Ormai sono arrivato a Piazza Venezia e devo girare a sinistra per Via del Corso. Posso vedere gli atleti che stanno scendendo da Via Quattro Novembre e ormai sono a meno di trecento metri dal traguardo. Beati loro!!!! Penso che tra pochi minuti anche io sarò su quella discesa. Ma c’è ancora da soffrire. La via dello “struscio” di quando eravamo ragazzi non sembra finire mai e qualcuno approfitta per farsi spruzzare dai sanitari lo spray antidolorifico sui polpacci e sulle cosce, come fanno molto spesso i calciatori. La tentazione è forte ma tiro diritto. Piazza del Popolo viene affrontata come fosse una curva parabolica per lanciarsi dentro la strettissima Via del Babuino. Ancora sampietrini. Adesso oltre al dolore al ginocchio si aggiunge anche qualche fisiologico indolenzimento alle gambe. Siamo al 40° km e Piazza di Spagna è gremita di gente che applaude tutti quelli che transitano. Nonostante la fatica che annebbia un po’ la mente riesco a gettare uno sguardo sulla Fontana della Barcaccia vittima dell’assalto olandese di qualche settimana fa: è bellissima.
In Via dei Due Macelli c’è un orange che invece di stare davanti ad un bel piatto domenicale di lasagne è li a ricordarci che manca pochissimo ed ormai è fatta. Grazie Raffaele!!! Arrivato all’ingresso del Traforo Umberto I penso di avere le allucinazioni. Prima di entrare vedo una signora attempata con in testa un cappellino verde acido che grida ripetutamente GO! GO! GO! E’ la quarta volta che la vedo in quattro punti diversi del percorso. Come avrà fatto non lo so ma la cosa mi fa sorridere e finalmente riesco ad allentare la tensione. Forse è questo il momento in cui capisco di avercela veramente fatta. Via Nazionale, Via Quattro Novembre , curva a sinistra, Piazza Venezia. Si intravede il traguardo.

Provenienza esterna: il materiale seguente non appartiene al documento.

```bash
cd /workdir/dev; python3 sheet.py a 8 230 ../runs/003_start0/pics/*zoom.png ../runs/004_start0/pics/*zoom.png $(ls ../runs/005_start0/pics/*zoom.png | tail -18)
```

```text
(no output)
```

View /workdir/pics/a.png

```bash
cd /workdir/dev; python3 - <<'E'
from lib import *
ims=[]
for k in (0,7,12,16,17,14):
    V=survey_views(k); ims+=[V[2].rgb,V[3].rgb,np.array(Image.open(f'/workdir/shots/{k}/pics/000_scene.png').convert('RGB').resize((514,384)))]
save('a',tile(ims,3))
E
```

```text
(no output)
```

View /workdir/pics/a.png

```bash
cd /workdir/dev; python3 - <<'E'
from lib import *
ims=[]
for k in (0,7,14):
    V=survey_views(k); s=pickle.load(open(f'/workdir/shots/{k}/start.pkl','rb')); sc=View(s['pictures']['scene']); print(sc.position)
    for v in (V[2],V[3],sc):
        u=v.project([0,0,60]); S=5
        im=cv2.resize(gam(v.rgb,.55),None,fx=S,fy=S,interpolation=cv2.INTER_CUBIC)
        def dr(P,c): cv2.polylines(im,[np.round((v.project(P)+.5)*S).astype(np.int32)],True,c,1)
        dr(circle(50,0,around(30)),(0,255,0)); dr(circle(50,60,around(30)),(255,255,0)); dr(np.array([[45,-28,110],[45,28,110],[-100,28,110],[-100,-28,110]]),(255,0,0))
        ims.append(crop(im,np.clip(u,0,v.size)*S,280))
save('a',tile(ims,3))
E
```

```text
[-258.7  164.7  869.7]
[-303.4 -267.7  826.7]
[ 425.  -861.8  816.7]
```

Alzo le braccia come non ho mai fatto in nessuna gara alla quale ho partecipato finora. E’ finita! Fermo il cronometro e vado a ritirare la meritatissima medaglia. Sono molto stanco e dolorante ma immensamente felice perché nonostante tutte le avversità non ho mollato. Mi avvio verso l’uscita delle gabbie avvolto da una sensazione di euforia indescrivibile che vorrei non finisse mai.
Adesso voglio solo riposarmi.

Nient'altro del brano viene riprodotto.